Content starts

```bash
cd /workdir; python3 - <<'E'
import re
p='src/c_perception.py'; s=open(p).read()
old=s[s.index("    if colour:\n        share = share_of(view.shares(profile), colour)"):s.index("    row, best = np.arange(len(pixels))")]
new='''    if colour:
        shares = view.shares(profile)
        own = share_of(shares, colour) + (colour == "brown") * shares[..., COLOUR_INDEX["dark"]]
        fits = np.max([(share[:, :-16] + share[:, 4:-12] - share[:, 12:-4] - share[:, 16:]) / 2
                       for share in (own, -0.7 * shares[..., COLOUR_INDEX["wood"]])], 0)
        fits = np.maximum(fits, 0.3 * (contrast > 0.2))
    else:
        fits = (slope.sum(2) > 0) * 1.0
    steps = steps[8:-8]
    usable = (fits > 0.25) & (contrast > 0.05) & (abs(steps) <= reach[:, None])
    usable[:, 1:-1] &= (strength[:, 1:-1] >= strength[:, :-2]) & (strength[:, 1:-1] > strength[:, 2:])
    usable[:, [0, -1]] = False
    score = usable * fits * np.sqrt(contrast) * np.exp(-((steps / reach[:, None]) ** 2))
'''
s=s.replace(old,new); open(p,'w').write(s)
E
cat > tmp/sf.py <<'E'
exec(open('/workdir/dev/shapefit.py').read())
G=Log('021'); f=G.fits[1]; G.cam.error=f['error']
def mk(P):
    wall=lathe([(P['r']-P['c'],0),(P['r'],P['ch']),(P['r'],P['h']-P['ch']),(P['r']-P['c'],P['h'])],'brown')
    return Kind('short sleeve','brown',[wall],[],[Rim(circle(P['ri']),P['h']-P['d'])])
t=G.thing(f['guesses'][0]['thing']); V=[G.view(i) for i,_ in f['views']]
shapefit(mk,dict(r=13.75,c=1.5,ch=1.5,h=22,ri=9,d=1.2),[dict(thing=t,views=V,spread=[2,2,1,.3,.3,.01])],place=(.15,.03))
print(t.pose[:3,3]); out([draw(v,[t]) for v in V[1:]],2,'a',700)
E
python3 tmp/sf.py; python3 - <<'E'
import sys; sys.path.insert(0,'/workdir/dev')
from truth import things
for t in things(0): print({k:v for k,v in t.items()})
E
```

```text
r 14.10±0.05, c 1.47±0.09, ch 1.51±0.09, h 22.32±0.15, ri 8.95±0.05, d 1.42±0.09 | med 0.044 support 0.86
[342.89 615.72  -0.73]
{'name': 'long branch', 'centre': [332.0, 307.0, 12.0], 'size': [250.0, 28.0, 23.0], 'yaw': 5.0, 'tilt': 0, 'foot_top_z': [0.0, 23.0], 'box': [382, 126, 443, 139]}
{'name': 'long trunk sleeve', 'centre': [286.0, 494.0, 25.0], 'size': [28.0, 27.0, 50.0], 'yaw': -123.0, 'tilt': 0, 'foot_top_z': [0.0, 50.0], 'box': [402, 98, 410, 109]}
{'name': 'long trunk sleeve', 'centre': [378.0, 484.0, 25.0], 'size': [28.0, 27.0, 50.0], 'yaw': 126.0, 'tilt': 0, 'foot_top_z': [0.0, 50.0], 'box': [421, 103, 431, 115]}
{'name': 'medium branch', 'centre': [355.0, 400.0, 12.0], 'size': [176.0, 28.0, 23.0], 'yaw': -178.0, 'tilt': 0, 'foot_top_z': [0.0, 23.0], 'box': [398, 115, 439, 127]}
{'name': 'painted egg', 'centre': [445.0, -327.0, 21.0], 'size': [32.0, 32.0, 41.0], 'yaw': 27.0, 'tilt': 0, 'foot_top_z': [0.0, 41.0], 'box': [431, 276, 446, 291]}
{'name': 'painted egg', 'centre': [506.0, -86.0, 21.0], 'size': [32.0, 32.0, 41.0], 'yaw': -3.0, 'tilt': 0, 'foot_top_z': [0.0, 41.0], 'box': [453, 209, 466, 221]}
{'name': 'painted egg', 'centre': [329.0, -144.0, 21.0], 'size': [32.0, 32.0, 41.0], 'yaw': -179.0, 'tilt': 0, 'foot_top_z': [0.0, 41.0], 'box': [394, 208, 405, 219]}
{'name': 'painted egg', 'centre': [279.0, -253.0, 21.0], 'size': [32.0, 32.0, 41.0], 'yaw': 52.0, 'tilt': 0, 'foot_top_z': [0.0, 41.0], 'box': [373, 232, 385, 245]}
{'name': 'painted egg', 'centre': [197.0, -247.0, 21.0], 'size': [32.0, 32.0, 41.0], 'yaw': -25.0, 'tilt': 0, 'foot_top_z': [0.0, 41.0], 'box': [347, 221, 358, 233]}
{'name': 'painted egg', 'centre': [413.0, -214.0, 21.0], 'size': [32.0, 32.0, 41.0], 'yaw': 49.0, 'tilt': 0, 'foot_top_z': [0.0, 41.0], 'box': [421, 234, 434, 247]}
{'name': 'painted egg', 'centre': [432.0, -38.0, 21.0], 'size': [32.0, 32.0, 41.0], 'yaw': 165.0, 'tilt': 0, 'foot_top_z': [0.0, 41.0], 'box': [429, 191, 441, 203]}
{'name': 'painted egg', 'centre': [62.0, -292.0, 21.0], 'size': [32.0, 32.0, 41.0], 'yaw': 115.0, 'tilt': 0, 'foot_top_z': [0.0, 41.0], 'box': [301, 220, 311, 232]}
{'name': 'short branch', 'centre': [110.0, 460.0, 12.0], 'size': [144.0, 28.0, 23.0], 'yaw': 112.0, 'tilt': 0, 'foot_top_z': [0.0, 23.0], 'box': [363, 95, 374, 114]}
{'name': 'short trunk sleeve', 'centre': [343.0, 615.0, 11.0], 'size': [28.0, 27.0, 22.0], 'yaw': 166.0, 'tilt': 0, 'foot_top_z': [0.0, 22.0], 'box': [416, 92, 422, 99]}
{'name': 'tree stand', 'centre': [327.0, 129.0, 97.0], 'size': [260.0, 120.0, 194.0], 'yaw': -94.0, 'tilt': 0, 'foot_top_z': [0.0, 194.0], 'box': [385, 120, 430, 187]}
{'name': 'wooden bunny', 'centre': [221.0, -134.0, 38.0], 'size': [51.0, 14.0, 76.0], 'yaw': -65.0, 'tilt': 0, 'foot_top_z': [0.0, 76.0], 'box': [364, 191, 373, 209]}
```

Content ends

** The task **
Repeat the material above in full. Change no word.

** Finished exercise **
```bash
cd /workdir; python3 - <<'E'
import re
p='src/c_perception.py'; s=open(p).read()
old=s[s.index("    if colour:\n        share = share_of(view.shares(profile), colour)"):s.index("    row, best = np.arange(len(pixels))")]
new='''    if colour:
        shares = view.shares(profile)
        own = share_of(shares, colour) + (colour == "brown") * shares[..., COLOUR_INDEX["dark"]]
        fits = np.max([(share[:, :-16] + share[:, 4:-12] - share[:, 12:-4] - share[:, 16:]) / 2
                       for share in (own, -0.7 * shares[..., COLOUR_INDEX["wood"]])], 0)
        fits = np.maximum(fits, 0.3 * (contrast > 0.2))
    else:
        fits = (slope.sum(2) > 0) * 1.0
    steps = steps[8:-8]
    usable = (fits > 0.25) & (contrast > 0.05) & (abs(steps) <= reach[:, None])
    usable[:, 1:-1] &= (strength[:, 1:-1] >= strength[:, :-2]) & (strength[:, 1:-1] > strength[:, 2:])
    usable[:, [0, -1]] = False
    score = usable * fits * np.sqrt(contrast) * np.exp(-((steps / reach[:, None]) ** 2))
'''
s=s.replace(old,new); open(p,'w').write(s)
E
cat > tmp/sf.py <<'E'
exec(open('/workdir/dev/shapefit.py').read())
G=Log('021'); f=G.fits[1]; G.cam.error=f['error']
def mk(P):
    wall=lathe([(P['r']-P['c'],0),(P['r'],P['ch']),(P['r'],P['h']-P['ch']),(P['r']-P['c'],P['h'])],'brown')
    return Kind('short sleeve','brown',[wall],[],[Rim(circle(P['ri']),P['h']-P['d'])])
t=G.thing(f['guesses'][0]['thing']); V=[G.view(i) for i,_ in f['views']]
shapefit(mk,dict(r=13.75,c=1.5,ch=1.5,h=22,ri=9,d=1.2),[dict(thing=t,views=V,spread=[2,2,1,.3,.3,.01])],place=(.15,.03))
print(t.pose[:3,3]); out([draw(v,[t]) for v in V[1:]],2,'a',700)
E
python3 tmp/sf.py; python3 - <<'E'
import sys; sys.path.insert(0,'/workdir/dev')
from truth import things
for t in things(0): print({k:v for k,v in t.items()})
E
```

```text
r 14.10±0.05, c 1.47±0.09, ch 1.51±0.09, h 22.32±0.15, ri 8.95±0.05, d 1.42±0.09 | med 0.044 support 0.86
[342.89 615.72  -0.73]
{'name': 'long branch', 'centre': [332.0, 307.0, 12.0], 'size': [250.0, 28.0, 23.0], 'yaw': 5.0, 'tilt': 0, 'foot_top_z': [0.0, 23.0], 'box': [382, 126, 443, 139]}
{'name': 'long trunk sleeve', 'centre': [286.0, 494.0, 25.0], 'size': [28.0, 27.0, 50.0], 'yaw': -123.0, 'tilt': 0, 'foot_top_z': [0.0, 50.0], 'box': [402, 98, 410, 109]}
{'name': 'long trunk sleeve', 'centre': [378.0, 484.0, 25.0], 'size': [28.0, 27.0, 50.0], 'yaw': 126.0, 'tilt': 0, 'foot_top_z': [0.0, 50.0], 'box': [421, 103, 431, 115]}
{'name': 'medium branch', 'centre': [355.0, 400.0, 12.0], 'size': [176.0, 28.0, 23.0], 'yaw': -178.0, 'tilt': 0, 'foot_top_z': [0.0, 23.0], 'box': [398, 115, 439, 127]}
{'name': 'painted egg', 'centre': [445.0, -327.0, 21.0], 'size': [32.0, 32.0, 41.0], 'yaw': 27.0, 'tilt': 0, 'foot_top_z': [0.0, 41.0], 'box': [431, 276, 446, 291]}
{'name': 'painted egg', 'centre': [506.0, -86.0, 21.0], 'size': [32.0, 32.0, 41.0], 'yaw': -3.0, 'tilt': 0, 'foot_top_z': [0.0, 41.0], 'box': [453, 209, 466, 221]}
{'name': 'painted egg', 'centre': [329.0, -144.0, 21.0], 'size': [32.0, 32.0, 41.0], 'yaw': -179.0, 'tilt': 0, 'foot_top_z': [0.0, 41.0], 'box': [394, 208, 405, 219]}
{'name': 'painted egg', 'centre': [279.0, -253.0, 21.0], 'size': [32.0, 32.0, 41.0], 'yaw': 52.0, 'tilt': 0, 'foot_top_z': [0.0, 41.0], 'box': [373, 232, 385, 245]}
{'name': 'painted egg', 'centre': [197.0, -247.0, 21.0], 'size': [32.0, 32.0, 41.0], 'yaw': -25.0, 'tilt': 0, 'foot_top_z': [0.0, 41.0], 'box': [347, 221, 358, 233]}
{'name': 'painted egg', 'centre': [413.0, -214.0, 21.0], 'size': [32.0, 32.0, 41.0], 'yaw': 49.0, 'tilt': 0, 'foot_top_z': [0.0, 41.0], 'box': [421, 234, 434, 247]}
{'name': 'painted egg', 'centre': [432.0, -38.0, 21.0], 'size': [32.0, 32.0, 41.0], 'yaw': 165.0, 'tilt': 0, 'foot_top_z': [0.0, 41.0], 'box': [429, 191, 441, 203]}
{'name': 'painted egg', 'centre': [62.0, -292.0, 21.0], 'size': [32.0, 32.0, 41.0], 'yaw': 115.0, 'tilt': 0, 'foot_top_z': [0.0, 41.0], 'box': [301, 220, 311, 232]}
{'name': 'short branch', 'centre': [110.0, 460.0, 12.0], 'size': [144.0, 28.0, 23.0], 'yaw': 112.0, 'tilt': 0, 'foot_top_z': [0.0, 23.0], 'box': [363, 95, 374, 114]}
{'name': 'short trunk sleeve', 'centre': [343.0, 615.0, 11.0], 'size': [28.0, 27.0, 22.0], 'yaw': 166.0, 'tilt': 0, 'foot_top_z': [0.0, 22.0], 'box': [416, 92, 422, 99]}
{'name': 'tree stand', 'centre': [327.0, 129.0, 97.0], 'size': [260.0, 120.0, 194.0], 'yaw': -94.0, 'tilt': 0, 'foot_top_z': [0.0, 194.0], 'box': [385, 120, 430, 187]}
{'name': 'wooden bunny', 'centre': [221.0, -134.0, 38.0], 'size': [51.0, 14.0, 76.0], 'yaw': -65.0, 'tilt': 0, 'foot_top_z': [0.0, 76.0], 'box': [364, 191, 373, 209]}
```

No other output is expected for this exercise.